In one of the most dramatic moments of the hearing, Republican Rep. Kat Cammack played a TikTok video showing a shooting gun with a caption that included the House committee, with the exact date before it was formally announced.
“You expect us to believe that you are capable of maintaining the data security, privacy and security of 150 million Americans where you can’t even protect the people in this room,” Cammack stated.
TikTookay stated the corporate on Thursday got rid of the video and banned the account that posted it.
Concerns about what sort of content material Americans come across on-line, or how their knowledge is accrued via generation firms, is not new. Congress has been in need of to curtail the volume of knowledge tech firms gather on customers via a countrywide privateness regulation, however the ones efforts have failed.
At a information convention on Wednesday, Rep. Jamaal Bowman, a New York Democrat and probably the most few allies TikTookay reputedly has at the Hill, stated lawmakers considering protective customers mustn’t goal TikTookay, however should as a substitute center of attention on a countrywide regulation that may offer protection to person knowledge throughout all social media platforms. . Chew additionally famous the failure of US social media firms to deal with the very issues for which TikTookay used to be being criticized.
“American social companies don’t have a good track record with data privacy and user security,” he stated. “Look at Facebook and Cambridge Analytica, only one instance.”
Committee members also showed a host of TikTok videos that encouraged users to harm themselves and commit suicide. Many questioned why the platform’s Chinese counterpart, Douyin, does not carry the same potentially dangerous content as the American product.
Chew replied that it depends on the laws of the country where the app is operating. He said the company has about 40,000 moderators that track harmful content and an algorithm that flags material.
Wealth management firm Wedbush described the hearing as a “crisis” for TikTok that made a ban more likely if it doesn’t separate from its Chinese parent. Emile El Nems, an analyst at Moody’s Investors Service, said a ban would benefit TikTok rivals YouTube, Instagram and Snap, “most likely leading to upper earnings proportion of the entire promoting pockets.”
To avoid a ban, TikTok has been trying to sell officials on a $1.5 billion plan, Project Texas, which routes all US user data to servers owned and maintained by the software giant Oracle.
As of October, all new US user data was being stored inside the country. The company started deleting all historical US user data from non-Oracle servers this month, in a process expected to be completed this year, Chew said.
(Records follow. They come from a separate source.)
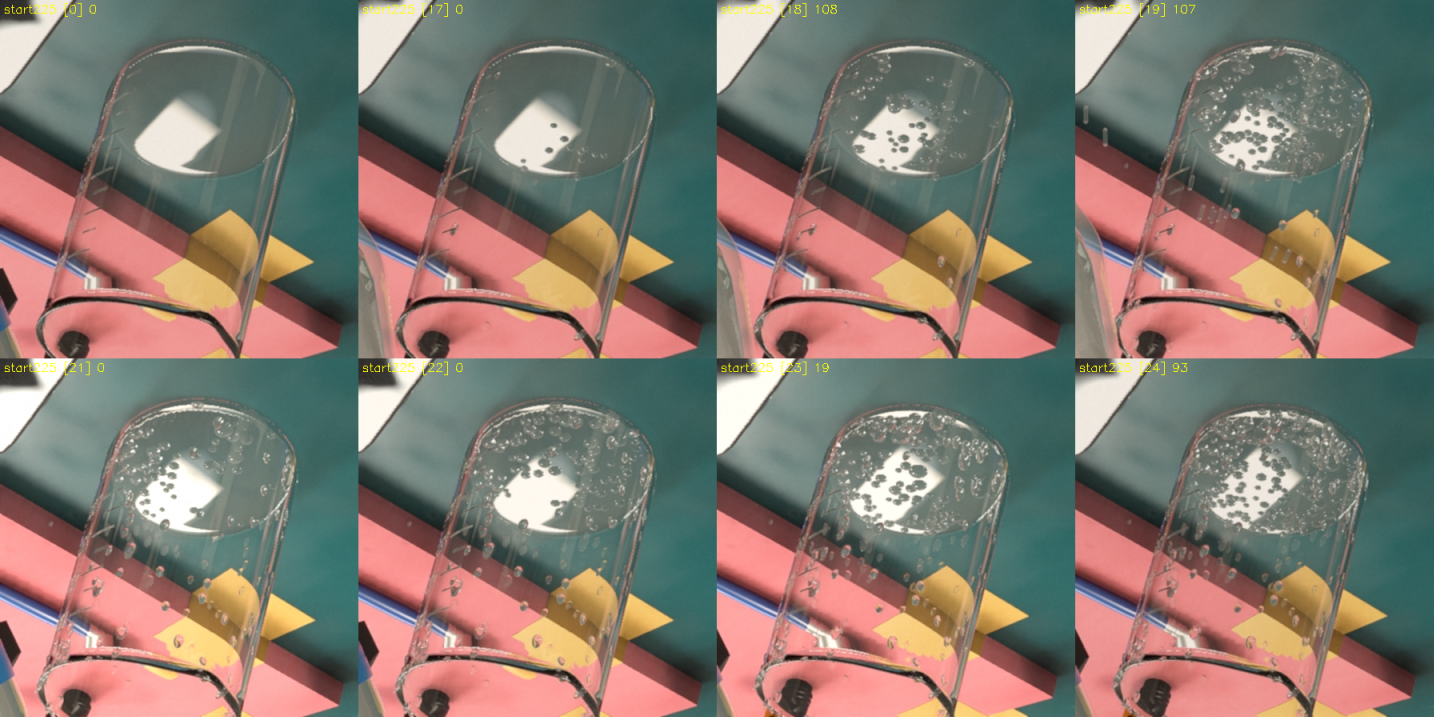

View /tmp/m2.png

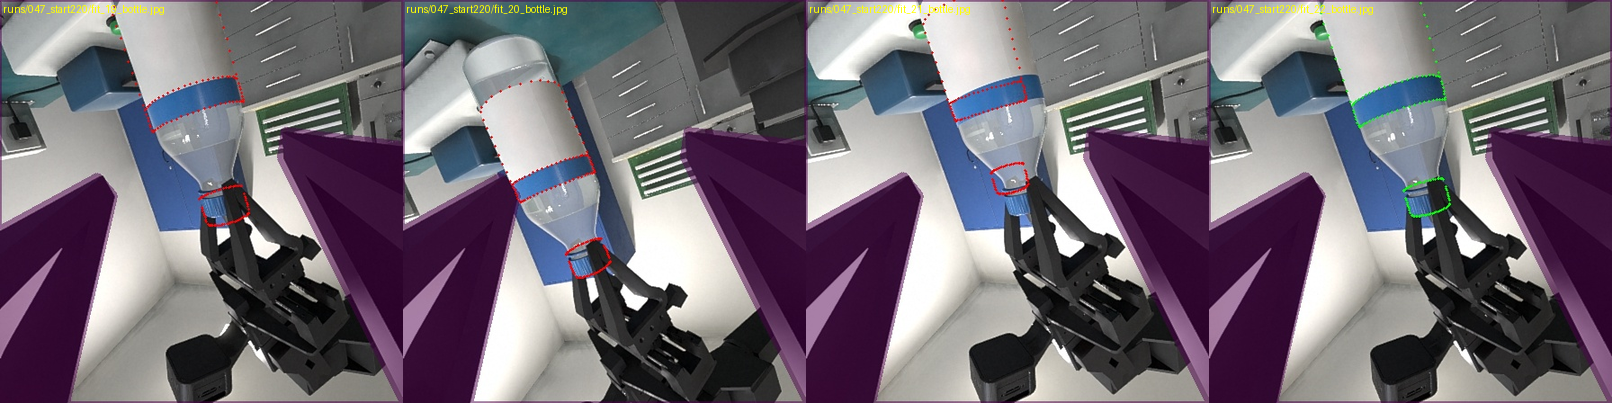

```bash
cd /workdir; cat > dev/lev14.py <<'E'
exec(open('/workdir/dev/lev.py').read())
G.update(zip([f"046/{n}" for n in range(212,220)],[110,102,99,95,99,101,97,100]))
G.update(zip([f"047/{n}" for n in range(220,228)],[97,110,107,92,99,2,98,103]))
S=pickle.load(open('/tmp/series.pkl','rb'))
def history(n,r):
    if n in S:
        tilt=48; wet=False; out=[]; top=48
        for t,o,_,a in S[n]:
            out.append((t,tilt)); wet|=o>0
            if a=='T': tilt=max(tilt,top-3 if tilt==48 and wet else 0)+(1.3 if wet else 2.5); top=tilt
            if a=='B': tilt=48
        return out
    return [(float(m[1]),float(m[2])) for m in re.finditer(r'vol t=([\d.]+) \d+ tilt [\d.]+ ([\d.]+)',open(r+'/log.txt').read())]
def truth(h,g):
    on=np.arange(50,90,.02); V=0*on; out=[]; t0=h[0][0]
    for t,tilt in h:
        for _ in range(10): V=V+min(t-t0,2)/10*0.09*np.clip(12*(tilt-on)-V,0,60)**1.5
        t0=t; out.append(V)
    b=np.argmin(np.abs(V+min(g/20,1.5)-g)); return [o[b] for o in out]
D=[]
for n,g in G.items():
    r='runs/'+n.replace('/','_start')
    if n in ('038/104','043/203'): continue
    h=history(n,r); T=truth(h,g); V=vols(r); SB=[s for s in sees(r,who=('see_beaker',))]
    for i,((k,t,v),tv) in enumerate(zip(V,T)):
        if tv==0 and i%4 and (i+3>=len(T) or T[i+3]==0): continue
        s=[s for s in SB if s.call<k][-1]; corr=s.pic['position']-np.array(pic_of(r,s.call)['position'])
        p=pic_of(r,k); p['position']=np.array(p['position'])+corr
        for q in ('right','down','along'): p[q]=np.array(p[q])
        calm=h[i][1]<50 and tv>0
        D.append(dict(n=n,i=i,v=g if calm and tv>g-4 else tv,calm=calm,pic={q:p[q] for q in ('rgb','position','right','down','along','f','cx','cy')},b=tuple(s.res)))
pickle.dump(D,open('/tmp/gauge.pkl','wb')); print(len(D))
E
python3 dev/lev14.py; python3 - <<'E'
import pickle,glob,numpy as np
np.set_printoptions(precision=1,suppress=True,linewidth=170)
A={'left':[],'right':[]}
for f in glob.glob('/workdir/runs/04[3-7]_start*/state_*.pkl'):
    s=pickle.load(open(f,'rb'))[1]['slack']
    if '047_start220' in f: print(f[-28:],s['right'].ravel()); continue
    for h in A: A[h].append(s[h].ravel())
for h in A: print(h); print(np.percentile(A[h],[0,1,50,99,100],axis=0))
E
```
Republican Rep. Dan Crenshaw noted that regardless of what the company does to assure lawmakers it will protect US user data, the Chinese government can still have significant influence over its parent company and ask it to turn over data through its national security laws.
Congress, the White House, US armed forces and more than half of US states have already banned the use of the app from official devices. Similar bans have been imposed in other countries including Denmark, Canada, Great Britain and New Zealand, as well as the European Union.
A complete TikTok ban in the US would risk political and popular backlash from its young user base and civil liberties groups.
David Kennedy, a former government intelligence officer who runs the cybersecurity company TrustedSec, said he agrees with restricting TikTok access on government-issued phones but that a nationwide ban might be too extreme.
“We have Tesla in China, we have Microsoft in China, we have Apple in China. Are they going to start banning us now?” Kennedy stated. “It could escalate very quickly.”